Кружилась угарная голова и чары еще не выветрились на озерном ветру, и я с тревогой сился припомнить: что же привиделось в упокое прозрачно-зеленой воды?.. что наплыло к расширенно замершим, то ли видящим, то ли не видящим глазам?.. что нашепталось ушам, в оцепенении чутко скрадывающим в кромешной тиши певуче тихие и протяжно манящие голоса?.. Но вспомнить ничего не удавалось, а когда память напрягалась и вытягивалась назад во времени и, затаившись, вслушивалась в себя, когда чудилось, вот-вот прозвучит ответ, перед глазами начинает проявляться водянисто-голубой, размытй лик, еще неразборчиво погудывает, глухо рокочет далекий-далекий голос… тут же, словно с петель, перед памятью срывались темные ставни, перед глазами все меркло, в голове мутилось, позванивало эхом дальнего голоса, а в виски стучала глуховатая боль…
Ощущение было счастливым и жутковатым — все в теплой, живой сути противилось странному и манящему видению, но и влекло к нему, охватывая ледяным, чистым холодом, который, чудно подменившись, казался уже и не холодом — теплом, ласковым и желанным. Боль в голове стихала, и было непривычно легко, словно прозрачная вода пролилась сквозь меня, вымыв тяжелый илистый нанос.

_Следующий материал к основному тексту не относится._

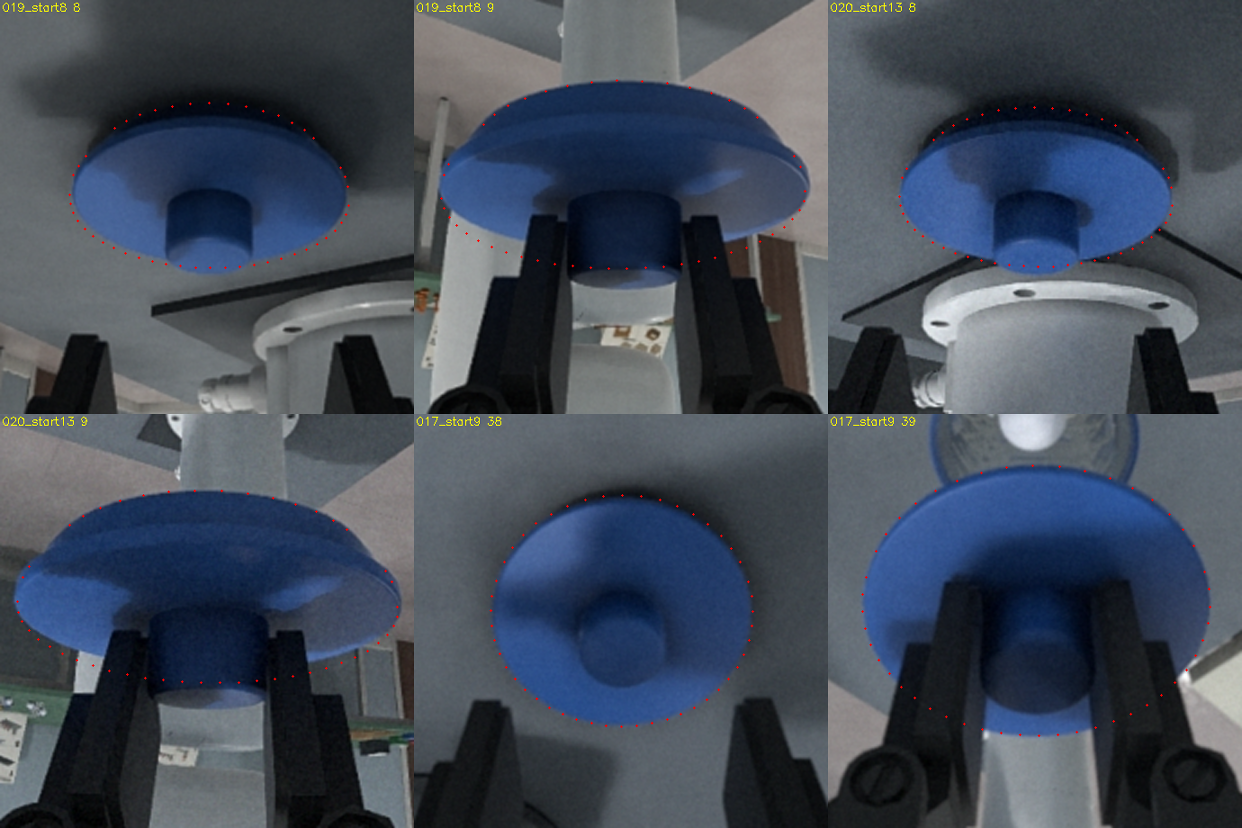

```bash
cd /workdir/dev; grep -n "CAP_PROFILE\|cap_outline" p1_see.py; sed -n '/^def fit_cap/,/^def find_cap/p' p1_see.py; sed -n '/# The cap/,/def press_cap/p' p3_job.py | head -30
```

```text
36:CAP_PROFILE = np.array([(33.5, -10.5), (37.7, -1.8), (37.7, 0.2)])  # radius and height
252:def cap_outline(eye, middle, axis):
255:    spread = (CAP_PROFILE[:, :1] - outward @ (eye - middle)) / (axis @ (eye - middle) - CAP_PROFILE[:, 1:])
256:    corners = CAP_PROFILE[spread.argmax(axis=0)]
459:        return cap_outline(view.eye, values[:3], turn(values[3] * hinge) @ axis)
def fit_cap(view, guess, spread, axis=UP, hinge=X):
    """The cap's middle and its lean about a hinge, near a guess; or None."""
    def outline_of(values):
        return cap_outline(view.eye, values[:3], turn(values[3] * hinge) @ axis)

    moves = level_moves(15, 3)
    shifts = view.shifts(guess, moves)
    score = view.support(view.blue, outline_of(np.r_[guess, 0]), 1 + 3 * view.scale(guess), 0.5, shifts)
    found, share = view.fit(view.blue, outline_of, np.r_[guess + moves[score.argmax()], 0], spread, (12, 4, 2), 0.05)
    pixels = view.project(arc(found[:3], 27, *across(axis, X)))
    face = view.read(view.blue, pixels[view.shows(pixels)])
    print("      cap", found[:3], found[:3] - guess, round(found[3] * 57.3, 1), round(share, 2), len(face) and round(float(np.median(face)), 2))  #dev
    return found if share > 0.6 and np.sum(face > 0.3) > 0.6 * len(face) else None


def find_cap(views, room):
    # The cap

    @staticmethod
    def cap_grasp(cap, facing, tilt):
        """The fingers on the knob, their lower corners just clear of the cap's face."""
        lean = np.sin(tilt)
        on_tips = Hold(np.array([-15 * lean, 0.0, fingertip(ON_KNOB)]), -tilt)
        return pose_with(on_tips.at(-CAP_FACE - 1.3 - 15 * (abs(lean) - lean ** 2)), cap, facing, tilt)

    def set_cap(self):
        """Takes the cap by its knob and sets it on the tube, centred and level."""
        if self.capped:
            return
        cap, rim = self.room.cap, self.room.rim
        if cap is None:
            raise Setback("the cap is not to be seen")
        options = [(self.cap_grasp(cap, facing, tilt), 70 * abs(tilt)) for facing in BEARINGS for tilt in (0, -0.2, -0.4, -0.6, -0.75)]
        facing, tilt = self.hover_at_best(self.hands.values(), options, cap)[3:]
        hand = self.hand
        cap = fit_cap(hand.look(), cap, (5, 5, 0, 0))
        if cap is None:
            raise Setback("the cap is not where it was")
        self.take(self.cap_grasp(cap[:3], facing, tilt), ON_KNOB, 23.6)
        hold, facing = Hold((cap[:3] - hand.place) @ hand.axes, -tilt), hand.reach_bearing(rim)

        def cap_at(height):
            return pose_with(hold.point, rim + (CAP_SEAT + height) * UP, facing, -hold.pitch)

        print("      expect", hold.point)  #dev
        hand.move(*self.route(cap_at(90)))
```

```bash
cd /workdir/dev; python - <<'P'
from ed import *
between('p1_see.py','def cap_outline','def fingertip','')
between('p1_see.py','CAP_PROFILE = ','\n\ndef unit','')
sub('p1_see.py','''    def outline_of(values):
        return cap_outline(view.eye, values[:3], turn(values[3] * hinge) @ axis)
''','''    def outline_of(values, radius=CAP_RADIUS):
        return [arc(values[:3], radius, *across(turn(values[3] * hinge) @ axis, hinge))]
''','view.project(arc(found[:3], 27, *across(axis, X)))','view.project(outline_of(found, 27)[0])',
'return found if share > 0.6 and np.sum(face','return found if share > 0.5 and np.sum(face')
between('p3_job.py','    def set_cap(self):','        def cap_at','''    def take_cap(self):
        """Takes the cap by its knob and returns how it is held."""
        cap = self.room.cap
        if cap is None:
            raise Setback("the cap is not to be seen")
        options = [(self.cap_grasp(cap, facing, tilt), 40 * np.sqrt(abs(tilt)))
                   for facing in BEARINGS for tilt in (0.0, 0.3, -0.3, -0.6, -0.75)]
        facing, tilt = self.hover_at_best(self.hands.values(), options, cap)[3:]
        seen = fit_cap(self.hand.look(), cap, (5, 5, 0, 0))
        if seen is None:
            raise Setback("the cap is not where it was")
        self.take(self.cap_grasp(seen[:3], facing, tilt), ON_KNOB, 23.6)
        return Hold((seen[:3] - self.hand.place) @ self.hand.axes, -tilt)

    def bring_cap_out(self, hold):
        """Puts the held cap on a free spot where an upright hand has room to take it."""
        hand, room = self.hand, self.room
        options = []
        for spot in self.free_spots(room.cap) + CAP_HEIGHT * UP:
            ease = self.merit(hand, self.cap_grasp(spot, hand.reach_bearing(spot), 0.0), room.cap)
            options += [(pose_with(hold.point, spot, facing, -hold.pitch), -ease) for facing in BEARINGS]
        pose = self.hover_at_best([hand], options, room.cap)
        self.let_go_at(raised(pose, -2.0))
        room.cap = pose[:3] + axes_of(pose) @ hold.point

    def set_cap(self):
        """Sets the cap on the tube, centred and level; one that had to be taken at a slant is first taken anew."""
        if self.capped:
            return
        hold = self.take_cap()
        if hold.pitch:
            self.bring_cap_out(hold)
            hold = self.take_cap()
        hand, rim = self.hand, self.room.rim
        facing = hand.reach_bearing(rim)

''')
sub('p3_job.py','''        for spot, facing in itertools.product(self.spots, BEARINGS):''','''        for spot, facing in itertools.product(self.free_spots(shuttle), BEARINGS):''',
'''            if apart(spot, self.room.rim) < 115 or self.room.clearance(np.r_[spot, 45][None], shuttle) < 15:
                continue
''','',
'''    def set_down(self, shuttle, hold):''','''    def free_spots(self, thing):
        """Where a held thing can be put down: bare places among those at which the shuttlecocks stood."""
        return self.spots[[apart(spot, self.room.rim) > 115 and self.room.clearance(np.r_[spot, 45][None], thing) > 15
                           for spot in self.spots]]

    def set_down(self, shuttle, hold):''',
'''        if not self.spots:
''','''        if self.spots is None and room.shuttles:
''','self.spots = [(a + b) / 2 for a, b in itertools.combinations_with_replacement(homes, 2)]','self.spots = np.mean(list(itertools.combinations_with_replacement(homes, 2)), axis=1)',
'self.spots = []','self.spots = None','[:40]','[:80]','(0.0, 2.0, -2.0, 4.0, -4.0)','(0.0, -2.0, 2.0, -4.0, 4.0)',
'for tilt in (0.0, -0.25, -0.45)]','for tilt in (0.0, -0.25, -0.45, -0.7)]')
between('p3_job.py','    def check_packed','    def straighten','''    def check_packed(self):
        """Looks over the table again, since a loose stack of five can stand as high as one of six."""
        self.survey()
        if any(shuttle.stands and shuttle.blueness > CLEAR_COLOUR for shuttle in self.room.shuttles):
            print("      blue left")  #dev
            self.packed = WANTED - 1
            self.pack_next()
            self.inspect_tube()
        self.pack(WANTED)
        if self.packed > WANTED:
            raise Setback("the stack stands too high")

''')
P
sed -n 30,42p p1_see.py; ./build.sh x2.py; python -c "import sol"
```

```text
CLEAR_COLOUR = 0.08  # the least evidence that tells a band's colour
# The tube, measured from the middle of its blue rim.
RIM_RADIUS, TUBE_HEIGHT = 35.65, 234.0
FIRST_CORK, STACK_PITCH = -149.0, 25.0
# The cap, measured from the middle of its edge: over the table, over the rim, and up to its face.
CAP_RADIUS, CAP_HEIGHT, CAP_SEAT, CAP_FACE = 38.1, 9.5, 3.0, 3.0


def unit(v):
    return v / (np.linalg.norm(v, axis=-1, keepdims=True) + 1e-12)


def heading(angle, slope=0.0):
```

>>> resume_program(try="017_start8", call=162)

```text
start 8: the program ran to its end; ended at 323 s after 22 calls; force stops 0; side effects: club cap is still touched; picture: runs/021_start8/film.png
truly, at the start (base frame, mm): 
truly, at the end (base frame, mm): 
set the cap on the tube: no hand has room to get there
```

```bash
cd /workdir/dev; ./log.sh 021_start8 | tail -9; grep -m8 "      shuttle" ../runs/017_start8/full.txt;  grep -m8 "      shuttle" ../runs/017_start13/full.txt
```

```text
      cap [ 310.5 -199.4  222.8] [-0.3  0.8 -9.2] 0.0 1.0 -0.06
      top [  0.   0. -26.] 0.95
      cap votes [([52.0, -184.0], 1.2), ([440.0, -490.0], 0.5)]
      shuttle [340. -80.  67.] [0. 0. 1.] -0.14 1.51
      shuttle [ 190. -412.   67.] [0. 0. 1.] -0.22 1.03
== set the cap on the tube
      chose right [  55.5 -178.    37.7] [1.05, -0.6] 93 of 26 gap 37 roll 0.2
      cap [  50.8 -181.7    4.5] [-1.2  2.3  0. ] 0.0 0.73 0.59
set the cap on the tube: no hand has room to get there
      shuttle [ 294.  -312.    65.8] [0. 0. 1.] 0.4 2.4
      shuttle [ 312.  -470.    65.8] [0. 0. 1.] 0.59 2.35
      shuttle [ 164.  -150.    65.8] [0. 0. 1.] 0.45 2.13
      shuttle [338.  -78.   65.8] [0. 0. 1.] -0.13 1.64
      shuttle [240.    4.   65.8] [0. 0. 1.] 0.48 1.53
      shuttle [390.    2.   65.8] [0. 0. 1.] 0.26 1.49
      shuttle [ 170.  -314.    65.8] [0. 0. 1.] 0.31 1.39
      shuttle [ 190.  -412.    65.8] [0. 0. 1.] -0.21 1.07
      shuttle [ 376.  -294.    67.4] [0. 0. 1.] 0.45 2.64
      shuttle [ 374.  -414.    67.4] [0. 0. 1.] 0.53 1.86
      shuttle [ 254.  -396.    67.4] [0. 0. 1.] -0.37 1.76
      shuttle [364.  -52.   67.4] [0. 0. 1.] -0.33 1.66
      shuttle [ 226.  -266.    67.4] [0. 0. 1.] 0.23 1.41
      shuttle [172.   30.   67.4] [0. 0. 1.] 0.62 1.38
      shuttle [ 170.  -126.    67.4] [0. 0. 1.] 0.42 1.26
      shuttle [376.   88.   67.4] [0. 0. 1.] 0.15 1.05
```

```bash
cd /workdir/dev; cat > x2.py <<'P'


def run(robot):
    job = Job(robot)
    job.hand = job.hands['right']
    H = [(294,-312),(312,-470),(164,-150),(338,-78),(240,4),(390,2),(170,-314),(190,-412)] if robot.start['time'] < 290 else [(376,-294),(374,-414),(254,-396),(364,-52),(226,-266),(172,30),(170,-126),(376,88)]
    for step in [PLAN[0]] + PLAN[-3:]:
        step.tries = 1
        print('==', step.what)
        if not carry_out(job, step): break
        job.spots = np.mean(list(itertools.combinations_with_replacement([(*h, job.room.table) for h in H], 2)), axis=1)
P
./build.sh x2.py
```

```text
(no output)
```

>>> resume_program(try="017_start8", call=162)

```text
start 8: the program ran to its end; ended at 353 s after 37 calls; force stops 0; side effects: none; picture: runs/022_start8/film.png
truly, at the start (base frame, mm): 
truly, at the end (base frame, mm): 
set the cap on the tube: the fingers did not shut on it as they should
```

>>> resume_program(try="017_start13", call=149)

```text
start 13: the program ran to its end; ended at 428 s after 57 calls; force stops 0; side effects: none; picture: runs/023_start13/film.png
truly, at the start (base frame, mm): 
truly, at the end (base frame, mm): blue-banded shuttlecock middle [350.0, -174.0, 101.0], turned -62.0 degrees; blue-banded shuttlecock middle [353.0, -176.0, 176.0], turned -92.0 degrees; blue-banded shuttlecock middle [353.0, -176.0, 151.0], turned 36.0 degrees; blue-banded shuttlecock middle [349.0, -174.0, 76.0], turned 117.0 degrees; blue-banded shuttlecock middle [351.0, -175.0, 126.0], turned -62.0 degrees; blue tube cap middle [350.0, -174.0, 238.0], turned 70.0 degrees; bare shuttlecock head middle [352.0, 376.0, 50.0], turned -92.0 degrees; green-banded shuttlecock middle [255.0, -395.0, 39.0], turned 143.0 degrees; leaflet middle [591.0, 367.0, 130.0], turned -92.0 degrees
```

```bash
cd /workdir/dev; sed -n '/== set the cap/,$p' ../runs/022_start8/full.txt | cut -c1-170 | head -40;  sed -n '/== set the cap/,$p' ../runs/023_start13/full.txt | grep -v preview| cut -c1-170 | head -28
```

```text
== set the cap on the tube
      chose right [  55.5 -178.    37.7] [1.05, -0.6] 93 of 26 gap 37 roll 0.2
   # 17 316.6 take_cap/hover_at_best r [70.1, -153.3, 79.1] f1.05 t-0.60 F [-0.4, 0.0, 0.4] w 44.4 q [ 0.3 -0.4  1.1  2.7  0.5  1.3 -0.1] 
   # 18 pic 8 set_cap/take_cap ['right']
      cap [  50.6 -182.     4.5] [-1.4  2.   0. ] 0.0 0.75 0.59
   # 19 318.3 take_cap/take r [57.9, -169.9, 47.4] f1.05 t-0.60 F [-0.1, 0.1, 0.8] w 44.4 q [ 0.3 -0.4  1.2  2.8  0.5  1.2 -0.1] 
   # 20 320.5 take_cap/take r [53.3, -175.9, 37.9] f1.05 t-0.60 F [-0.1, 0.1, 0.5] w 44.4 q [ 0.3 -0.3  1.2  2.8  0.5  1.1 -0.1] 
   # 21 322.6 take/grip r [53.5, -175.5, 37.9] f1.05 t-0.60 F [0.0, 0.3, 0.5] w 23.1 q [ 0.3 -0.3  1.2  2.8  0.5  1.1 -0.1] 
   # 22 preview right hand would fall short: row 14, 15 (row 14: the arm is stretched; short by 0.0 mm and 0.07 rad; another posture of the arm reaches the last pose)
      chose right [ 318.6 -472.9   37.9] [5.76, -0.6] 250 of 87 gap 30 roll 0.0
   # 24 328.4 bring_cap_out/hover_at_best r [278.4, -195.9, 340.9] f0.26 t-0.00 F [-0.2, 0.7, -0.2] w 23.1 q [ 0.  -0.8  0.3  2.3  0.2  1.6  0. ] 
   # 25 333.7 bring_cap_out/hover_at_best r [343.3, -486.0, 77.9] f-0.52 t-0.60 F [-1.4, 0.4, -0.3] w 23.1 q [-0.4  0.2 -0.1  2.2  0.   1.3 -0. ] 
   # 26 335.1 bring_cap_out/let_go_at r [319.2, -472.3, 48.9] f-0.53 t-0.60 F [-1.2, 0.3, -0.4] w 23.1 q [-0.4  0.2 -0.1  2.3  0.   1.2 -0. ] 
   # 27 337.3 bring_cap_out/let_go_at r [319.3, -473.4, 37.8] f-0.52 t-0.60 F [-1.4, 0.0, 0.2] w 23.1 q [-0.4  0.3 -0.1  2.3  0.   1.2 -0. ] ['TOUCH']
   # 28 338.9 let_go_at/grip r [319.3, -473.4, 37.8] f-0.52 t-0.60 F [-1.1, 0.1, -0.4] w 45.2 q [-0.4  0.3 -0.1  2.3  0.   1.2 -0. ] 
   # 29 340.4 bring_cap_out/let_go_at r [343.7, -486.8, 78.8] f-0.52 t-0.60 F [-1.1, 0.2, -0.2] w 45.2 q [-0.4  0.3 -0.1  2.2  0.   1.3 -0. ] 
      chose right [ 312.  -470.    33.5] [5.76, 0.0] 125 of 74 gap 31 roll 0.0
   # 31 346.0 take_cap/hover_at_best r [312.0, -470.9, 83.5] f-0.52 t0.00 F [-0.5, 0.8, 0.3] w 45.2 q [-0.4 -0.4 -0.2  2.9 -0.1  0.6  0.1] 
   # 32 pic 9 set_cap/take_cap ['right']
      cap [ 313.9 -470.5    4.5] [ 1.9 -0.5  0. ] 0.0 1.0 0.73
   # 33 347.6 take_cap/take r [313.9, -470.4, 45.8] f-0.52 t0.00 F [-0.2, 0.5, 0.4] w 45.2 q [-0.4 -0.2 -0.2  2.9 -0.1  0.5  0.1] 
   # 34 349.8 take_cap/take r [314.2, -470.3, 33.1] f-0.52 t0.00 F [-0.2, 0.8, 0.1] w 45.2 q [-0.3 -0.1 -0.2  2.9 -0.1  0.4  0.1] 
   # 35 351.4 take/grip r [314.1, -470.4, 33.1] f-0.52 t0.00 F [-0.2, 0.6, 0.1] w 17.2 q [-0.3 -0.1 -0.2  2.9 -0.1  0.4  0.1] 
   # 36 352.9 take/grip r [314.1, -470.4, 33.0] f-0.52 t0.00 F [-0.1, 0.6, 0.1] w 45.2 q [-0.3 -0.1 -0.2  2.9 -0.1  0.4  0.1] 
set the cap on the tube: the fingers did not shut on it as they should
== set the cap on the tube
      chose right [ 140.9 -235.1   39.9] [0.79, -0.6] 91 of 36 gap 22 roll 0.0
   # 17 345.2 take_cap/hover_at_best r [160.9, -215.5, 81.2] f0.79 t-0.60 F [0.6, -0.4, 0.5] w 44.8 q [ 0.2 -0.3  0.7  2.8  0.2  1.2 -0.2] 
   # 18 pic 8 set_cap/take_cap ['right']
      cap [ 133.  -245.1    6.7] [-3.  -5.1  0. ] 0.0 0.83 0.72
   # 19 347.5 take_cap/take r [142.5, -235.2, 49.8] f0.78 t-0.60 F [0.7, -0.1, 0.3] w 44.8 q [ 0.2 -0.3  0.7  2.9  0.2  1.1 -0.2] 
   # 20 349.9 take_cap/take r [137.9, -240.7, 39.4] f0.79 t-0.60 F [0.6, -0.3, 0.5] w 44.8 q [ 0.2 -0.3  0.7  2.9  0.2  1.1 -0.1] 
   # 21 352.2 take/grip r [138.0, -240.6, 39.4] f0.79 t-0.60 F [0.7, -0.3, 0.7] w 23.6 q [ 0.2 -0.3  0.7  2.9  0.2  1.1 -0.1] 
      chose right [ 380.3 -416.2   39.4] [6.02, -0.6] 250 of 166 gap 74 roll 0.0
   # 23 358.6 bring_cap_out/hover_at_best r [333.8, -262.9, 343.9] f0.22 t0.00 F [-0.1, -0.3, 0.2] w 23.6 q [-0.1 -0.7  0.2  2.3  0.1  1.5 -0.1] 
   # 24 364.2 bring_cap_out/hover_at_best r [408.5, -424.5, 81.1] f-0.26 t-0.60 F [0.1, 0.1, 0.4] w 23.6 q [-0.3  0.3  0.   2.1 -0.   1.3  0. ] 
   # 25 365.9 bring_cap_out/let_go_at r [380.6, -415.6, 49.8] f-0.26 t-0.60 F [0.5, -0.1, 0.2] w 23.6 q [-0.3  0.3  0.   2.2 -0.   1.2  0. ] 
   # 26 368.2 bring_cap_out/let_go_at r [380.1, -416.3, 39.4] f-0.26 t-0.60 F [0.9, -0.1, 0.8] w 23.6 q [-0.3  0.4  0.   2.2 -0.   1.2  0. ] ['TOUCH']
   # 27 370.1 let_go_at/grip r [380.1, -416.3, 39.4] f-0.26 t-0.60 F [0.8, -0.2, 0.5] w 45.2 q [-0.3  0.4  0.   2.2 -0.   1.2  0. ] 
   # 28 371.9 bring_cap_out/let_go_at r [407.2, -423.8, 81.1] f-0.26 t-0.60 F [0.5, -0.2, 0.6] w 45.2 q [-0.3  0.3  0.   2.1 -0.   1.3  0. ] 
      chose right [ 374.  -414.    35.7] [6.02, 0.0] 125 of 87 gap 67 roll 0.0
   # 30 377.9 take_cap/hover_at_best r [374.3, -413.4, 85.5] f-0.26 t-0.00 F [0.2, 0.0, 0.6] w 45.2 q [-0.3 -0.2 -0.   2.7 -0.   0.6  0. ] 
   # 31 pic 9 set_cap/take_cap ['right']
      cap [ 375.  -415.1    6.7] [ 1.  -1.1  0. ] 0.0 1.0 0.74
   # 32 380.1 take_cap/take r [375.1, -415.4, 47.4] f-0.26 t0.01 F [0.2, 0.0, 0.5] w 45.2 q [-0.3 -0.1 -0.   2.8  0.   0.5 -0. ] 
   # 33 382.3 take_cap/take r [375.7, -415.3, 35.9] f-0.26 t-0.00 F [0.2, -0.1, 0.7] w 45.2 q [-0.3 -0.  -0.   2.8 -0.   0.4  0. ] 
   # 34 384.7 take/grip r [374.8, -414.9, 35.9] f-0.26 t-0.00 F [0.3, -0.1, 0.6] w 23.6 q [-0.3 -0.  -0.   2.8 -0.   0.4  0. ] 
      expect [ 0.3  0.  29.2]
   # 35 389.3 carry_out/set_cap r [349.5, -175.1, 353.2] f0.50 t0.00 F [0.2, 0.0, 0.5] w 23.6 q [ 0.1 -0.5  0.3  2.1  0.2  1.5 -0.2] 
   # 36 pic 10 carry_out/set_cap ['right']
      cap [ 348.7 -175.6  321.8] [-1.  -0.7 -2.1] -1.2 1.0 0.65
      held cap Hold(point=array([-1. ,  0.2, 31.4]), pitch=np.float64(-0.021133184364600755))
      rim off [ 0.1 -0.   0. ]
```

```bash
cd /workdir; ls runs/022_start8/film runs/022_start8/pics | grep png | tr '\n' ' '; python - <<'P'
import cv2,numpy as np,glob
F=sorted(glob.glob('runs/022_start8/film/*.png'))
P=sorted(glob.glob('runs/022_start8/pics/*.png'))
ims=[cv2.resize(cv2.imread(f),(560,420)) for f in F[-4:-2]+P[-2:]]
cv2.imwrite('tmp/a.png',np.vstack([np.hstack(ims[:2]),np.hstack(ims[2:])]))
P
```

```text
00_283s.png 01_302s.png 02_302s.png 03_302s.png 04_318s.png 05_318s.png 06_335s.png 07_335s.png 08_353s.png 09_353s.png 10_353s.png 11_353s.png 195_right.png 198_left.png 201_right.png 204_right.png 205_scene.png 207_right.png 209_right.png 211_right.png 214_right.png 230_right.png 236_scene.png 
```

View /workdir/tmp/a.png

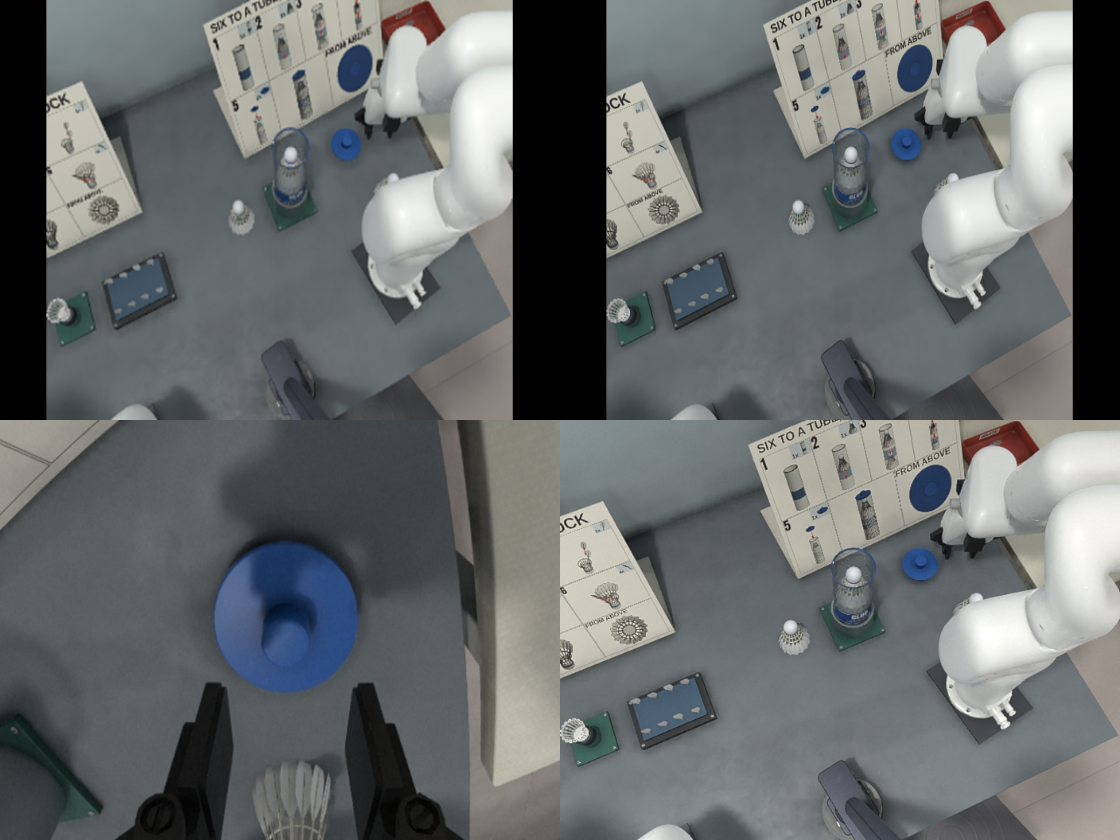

Хотя я и брел к берегу, но все во мне было еще замороженно, не готово к жизни, особенно — глаза, ничего не видящие перед собой, не видящие соседских ребят, счастливо гомонящих на льду и, кажется, зовущих меня; крики и смех, как сквозь лед, доплывали глухо, ослабленно, да я, оберегая в себе озерной покой, и не пытался разобрать крики, а, подальше обходя уличных дружков, молил, чтобы никто не кинулся ко мне весело тормошить, потому что с болезненным страхом казалось: толкни со всего пылу, и все во мне тут же рассыплется ледяными острыми осколками.
* * *
Тут уж, горько ни горько, а сознаюсь как на духу, что маленьким я за версту обходил гомонливые ребячьи игры, словно умудрился наперед своих малых годов; да и заполошные игры на лесах сохнущего сруба либо на льду или приозерной горке — с берданами из осины и березовыми мечами да саблями — игры эдакие нередко вершились спором, дракой и красной юшкой из носа; а драк я, смирный телок, боялся пуще огня. Бог весть, отчего и когда угарным жаром вдохнулся в душу мою безумный страх: может, хмельной и буйный родич напугал, когда я, титешник, качался в подвешанной к потолочной матице, берестяной зыбке, как на зыбистой волне; а может, страх загнали в меня, малого, крикливые мужики и бабы, о святки ряженные в бесовские хари, плящущие, как нежить на лысой горе?.. Словом, драк я страшился, а при виде людской крови чуть ли не бился в родимчике — внизу живота сосуще и больно сжималось, начинало всего колотить частой и видной глазу дрожью; и ничего я не мог поделать с собой, хотя и стыдно было, и противно от сознания страха и бессилия перед чужим грубым напором.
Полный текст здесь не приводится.